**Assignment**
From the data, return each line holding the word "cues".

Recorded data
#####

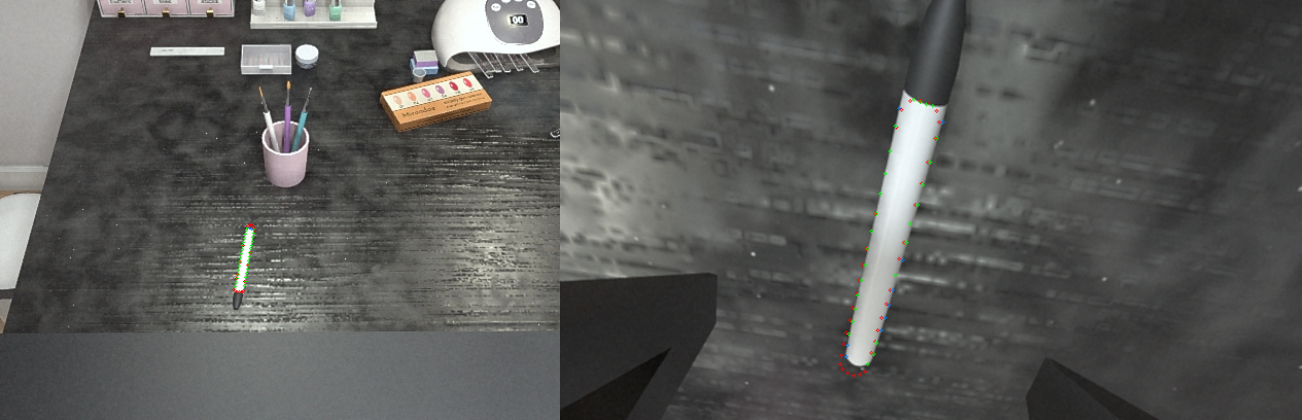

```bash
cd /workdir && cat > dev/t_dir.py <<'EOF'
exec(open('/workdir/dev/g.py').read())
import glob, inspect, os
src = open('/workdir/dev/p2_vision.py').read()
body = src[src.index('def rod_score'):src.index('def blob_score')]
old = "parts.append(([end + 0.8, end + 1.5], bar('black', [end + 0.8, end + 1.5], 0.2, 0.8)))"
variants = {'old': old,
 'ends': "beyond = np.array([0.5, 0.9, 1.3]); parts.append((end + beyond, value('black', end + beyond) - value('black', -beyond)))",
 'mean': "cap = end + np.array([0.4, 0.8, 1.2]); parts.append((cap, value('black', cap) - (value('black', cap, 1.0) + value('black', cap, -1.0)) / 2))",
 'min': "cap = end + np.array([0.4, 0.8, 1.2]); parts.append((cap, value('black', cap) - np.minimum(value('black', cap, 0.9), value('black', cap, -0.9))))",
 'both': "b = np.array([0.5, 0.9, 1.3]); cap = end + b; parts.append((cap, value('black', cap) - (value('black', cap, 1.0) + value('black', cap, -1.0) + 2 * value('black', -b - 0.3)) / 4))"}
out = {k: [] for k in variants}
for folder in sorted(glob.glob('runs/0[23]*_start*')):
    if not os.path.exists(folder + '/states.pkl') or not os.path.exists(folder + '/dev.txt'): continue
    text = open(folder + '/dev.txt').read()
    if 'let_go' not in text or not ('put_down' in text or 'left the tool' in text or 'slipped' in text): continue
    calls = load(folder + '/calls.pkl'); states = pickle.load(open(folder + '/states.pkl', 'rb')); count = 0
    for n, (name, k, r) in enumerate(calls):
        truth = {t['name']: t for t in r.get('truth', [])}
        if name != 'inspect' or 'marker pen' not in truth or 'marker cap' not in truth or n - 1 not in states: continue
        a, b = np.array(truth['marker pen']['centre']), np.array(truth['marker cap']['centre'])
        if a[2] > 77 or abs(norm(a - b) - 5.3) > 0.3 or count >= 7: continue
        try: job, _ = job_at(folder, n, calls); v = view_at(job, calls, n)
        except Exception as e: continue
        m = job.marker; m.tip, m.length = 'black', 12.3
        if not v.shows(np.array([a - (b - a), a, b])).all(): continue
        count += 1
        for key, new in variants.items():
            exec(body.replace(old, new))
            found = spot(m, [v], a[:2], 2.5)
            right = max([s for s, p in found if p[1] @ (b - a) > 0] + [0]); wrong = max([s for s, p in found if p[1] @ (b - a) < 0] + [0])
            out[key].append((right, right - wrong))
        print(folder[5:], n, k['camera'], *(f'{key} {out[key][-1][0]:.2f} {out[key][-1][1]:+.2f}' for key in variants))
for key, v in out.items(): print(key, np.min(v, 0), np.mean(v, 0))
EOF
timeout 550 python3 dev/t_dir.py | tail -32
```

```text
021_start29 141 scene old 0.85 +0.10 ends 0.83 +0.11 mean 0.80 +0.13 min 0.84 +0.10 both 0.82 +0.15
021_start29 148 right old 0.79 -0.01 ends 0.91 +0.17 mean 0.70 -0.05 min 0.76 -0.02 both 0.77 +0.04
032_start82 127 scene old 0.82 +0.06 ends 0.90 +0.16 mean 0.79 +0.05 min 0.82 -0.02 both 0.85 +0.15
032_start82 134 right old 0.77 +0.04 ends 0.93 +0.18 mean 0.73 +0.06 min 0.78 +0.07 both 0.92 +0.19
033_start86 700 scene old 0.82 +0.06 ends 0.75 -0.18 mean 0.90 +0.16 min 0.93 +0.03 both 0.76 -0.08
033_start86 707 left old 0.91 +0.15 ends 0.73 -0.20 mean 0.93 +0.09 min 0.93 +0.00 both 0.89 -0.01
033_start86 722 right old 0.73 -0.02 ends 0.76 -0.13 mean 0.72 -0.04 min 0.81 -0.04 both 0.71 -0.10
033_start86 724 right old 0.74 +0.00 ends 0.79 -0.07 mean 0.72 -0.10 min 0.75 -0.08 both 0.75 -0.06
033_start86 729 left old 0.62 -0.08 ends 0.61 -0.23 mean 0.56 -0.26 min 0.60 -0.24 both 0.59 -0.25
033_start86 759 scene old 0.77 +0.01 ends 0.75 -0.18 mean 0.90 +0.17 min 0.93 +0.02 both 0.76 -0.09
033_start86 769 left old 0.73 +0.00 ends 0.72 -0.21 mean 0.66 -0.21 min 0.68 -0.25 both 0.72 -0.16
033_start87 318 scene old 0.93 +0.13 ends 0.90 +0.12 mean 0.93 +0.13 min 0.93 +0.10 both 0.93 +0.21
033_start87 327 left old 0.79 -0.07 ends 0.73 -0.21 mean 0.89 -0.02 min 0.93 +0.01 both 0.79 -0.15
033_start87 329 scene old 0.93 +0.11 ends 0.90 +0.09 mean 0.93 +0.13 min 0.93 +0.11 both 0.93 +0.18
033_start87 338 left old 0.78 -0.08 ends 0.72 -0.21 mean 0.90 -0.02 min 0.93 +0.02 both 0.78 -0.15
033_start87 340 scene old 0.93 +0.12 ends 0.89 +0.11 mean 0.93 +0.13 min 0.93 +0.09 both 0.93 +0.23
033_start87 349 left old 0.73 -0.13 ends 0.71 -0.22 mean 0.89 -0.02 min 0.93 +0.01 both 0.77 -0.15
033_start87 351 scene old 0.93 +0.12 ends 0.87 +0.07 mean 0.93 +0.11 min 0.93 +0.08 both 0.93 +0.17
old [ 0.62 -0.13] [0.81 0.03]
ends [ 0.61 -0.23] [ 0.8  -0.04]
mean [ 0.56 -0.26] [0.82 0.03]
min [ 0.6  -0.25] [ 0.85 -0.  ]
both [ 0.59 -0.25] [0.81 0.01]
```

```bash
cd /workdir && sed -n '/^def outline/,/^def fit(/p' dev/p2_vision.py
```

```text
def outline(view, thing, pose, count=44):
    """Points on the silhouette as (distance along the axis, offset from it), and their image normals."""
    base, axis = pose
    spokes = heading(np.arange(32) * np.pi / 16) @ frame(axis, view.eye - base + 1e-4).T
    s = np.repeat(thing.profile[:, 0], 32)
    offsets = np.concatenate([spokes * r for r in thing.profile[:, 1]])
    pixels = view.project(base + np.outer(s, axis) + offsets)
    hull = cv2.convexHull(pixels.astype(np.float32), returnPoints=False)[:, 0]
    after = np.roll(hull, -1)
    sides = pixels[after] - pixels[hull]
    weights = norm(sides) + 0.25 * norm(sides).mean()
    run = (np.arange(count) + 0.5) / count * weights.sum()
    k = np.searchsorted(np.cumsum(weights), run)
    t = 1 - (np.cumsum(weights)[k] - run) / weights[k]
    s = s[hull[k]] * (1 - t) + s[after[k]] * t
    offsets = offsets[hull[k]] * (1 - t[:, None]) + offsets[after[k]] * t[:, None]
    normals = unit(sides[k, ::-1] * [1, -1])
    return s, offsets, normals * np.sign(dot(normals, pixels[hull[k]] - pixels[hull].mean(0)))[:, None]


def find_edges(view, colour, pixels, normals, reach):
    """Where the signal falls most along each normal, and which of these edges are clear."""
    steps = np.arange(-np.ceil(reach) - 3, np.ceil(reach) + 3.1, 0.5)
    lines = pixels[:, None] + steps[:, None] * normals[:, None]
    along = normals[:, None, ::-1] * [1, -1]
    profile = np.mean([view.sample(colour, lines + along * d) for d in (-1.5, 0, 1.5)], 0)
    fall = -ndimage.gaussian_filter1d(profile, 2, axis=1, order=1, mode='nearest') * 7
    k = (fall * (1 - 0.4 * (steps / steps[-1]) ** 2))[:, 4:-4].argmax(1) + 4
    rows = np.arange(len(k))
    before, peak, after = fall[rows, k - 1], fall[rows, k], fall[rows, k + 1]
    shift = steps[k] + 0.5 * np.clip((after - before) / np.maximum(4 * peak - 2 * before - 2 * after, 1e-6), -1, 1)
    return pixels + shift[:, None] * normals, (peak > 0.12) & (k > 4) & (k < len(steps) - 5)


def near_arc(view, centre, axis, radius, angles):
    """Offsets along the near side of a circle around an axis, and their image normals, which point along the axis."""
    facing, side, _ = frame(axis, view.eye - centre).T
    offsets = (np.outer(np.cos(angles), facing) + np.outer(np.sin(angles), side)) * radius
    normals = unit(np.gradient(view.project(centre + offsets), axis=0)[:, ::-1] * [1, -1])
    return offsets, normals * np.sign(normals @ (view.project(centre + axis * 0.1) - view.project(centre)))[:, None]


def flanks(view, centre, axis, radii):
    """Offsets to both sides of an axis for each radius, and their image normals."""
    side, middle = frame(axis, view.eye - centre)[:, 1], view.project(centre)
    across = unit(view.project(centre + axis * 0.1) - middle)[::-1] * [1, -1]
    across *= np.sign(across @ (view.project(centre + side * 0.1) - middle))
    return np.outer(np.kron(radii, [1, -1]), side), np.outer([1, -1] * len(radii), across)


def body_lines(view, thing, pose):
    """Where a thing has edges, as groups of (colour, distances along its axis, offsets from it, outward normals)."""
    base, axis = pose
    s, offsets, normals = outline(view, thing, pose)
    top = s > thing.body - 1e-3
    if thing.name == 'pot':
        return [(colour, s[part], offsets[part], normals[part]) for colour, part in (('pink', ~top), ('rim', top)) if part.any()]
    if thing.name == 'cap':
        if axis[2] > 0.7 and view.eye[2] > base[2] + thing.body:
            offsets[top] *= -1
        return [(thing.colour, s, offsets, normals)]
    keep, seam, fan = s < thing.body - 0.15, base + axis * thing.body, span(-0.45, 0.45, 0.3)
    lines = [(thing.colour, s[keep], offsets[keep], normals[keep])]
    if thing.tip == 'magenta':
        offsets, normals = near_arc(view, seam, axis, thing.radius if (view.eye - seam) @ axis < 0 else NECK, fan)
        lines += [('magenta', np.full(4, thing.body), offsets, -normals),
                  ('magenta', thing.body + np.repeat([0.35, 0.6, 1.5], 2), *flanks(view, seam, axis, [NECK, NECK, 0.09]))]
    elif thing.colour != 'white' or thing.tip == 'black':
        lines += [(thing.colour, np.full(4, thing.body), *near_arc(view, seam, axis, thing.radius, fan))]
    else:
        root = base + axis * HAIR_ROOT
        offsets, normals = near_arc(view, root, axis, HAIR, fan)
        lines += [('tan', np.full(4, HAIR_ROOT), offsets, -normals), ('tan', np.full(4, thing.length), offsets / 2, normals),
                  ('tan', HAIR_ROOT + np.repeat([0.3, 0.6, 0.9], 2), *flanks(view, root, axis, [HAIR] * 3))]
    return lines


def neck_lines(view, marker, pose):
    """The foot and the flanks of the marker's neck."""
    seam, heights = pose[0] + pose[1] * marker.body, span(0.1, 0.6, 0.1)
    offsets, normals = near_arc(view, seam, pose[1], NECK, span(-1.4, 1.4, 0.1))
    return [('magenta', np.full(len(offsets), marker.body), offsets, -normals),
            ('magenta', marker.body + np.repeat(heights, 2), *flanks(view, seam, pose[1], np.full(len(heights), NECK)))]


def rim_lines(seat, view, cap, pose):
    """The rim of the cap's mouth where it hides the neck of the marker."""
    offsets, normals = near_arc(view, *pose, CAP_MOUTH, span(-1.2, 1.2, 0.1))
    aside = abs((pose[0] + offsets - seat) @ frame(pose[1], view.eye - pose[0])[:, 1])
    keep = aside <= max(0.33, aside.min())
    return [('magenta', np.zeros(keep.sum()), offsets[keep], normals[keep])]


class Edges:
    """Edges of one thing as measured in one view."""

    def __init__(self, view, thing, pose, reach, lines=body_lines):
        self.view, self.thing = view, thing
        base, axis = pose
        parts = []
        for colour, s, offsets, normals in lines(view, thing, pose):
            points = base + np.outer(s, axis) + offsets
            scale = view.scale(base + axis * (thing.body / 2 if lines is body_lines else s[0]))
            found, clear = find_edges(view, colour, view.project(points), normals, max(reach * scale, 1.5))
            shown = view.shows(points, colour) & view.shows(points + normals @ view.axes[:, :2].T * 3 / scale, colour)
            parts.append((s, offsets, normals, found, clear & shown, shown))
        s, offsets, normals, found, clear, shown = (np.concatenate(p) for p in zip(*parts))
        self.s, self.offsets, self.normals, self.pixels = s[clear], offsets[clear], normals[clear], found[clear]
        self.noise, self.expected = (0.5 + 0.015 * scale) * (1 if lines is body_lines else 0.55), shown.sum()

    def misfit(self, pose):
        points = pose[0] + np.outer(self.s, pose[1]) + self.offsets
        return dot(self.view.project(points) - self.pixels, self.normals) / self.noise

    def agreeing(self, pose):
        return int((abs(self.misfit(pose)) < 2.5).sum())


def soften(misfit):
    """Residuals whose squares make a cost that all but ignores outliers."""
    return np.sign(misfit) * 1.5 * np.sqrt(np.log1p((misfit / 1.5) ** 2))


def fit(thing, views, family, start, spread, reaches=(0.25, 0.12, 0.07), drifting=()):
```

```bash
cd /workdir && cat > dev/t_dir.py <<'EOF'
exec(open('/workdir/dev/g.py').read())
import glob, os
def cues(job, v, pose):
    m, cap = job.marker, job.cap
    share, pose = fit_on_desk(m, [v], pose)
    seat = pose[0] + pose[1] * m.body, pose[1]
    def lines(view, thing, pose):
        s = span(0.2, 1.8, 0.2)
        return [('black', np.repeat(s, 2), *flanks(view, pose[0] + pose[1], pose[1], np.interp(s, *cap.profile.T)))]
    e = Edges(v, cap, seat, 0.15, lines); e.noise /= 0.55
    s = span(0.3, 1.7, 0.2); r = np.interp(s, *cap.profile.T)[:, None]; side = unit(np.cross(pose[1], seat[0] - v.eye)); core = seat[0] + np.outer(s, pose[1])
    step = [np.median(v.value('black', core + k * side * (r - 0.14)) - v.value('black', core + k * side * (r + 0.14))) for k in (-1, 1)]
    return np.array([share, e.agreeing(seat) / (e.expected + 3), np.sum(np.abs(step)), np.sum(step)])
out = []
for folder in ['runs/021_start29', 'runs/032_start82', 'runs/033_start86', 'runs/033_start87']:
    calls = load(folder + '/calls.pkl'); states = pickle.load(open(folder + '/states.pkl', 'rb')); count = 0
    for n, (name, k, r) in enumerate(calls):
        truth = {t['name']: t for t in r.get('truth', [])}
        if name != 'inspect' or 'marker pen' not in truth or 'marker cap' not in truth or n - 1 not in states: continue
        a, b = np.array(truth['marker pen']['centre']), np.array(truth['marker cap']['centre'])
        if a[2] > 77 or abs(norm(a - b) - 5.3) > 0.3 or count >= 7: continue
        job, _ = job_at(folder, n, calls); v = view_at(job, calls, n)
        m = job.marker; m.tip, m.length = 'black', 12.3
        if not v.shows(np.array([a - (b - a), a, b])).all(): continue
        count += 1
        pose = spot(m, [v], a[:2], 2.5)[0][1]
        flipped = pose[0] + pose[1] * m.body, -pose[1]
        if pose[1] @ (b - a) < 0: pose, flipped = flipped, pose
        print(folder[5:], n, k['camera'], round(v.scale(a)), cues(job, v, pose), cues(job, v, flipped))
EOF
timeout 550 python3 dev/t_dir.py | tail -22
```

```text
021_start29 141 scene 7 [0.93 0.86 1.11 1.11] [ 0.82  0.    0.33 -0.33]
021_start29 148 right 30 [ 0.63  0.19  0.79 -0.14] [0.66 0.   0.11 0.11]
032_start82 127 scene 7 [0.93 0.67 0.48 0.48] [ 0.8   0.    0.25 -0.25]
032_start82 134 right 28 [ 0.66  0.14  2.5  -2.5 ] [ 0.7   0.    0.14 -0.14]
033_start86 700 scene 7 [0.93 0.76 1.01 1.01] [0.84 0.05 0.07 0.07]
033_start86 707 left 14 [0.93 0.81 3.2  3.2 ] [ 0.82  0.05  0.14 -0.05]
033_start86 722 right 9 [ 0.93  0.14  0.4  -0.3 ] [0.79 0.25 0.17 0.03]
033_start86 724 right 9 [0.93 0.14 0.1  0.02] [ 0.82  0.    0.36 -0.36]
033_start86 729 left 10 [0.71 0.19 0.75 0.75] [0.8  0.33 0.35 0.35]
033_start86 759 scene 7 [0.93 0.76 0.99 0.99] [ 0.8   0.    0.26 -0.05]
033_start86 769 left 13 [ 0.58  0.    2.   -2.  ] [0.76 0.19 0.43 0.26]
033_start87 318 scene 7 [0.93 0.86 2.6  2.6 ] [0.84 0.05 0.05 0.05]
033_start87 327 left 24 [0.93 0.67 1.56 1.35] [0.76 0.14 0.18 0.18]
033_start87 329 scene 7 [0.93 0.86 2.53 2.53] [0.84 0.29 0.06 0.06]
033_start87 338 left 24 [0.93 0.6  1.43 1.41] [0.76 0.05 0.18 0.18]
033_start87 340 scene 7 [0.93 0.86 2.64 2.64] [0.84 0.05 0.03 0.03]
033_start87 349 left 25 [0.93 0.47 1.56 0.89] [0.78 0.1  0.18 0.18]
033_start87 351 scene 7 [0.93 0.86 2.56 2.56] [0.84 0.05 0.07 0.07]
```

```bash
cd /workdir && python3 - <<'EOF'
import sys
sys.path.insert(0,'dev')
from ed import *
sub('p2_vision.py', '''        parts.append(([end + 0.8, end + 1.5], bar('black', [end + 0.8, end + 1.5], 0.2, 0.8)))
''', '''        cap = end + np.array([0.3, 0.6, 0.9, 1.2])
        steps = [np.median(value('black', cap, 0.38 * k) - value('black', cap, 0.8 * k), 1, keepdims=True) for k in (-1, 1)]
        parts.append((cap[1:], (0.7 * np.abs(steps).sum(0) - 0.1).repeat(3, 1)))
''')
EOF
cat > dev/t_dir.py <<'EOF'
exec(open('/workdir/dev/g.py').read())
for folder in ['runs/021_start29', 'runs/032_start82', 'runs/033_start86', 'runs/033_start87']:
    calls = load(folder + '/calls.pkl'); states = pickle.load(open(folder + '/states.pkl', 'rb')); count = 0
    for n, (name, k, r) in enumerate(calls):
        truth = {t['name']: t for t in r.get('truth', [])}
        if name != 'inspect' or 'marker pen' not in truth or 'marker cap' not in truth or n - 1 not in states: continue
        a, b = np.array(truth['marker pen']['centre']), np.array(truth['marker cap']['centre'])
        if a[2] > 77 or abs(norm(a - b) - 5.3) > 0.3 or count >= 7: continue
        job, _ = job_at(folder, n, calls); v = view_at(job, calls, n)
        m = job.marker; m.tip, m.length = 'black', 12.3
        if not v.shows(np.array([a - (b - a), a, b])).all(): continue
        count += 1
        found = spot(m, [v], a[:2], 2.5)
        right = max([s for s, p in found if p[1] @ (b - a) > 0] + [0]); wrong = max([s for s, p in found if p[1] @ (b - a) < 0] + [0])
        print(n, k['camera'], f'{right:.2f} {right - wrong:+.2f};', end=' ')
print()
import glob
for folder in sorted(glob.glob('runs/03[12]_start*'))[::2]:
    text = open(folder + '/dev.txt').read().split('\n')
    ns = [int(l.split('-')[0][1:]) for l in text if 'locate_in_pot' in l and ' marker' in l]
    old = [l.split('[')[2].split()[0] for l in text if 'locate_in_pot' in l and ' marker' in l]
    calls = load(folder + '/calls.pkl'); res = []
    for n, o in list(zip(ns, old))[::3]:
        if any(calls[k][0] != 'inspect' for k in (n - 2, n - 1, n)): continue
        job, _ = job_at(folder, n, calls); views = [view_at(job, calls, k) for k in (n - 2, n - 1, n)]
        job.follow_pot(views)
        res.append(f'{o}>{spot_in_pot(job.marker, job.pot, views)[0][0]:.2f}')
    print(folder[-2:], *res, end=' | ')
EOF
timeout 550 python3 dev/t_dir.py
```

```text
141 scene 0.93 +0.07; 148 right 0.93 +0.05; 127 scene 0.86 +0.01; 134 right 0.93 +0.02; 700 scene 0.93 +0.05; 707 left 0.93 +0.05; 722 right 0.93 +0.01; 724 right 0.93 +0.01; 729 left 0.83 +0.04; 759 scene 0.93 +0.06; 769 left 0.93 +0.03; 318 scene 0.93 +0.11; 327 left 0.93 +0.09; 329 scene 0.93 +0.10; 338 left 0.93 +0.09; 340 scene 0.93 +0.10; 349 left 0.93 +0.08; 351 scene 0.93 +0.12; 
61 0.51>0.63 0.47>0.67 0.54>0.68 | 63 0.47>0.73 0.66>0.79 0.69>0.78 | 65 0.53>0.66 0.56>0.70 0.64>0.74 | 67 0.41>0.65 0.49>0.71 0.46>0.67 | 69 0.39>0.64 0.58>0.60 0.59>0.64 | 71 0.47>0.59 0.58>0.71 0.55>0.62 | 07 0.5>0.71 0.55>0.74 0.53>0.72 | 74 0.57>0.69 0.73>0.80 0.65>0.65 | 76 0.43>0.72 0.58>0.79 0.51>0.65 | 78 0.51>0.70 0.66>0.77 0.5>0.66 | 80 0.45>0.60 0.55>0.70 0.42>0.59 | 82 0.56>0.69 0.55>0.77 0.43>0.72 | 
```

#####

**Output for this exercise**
def cues(job, v, pose):
        print(folder[5:], n, k['camera'], round(v.scale(a)), cues(job, v, pose), cues(job, v, flipped))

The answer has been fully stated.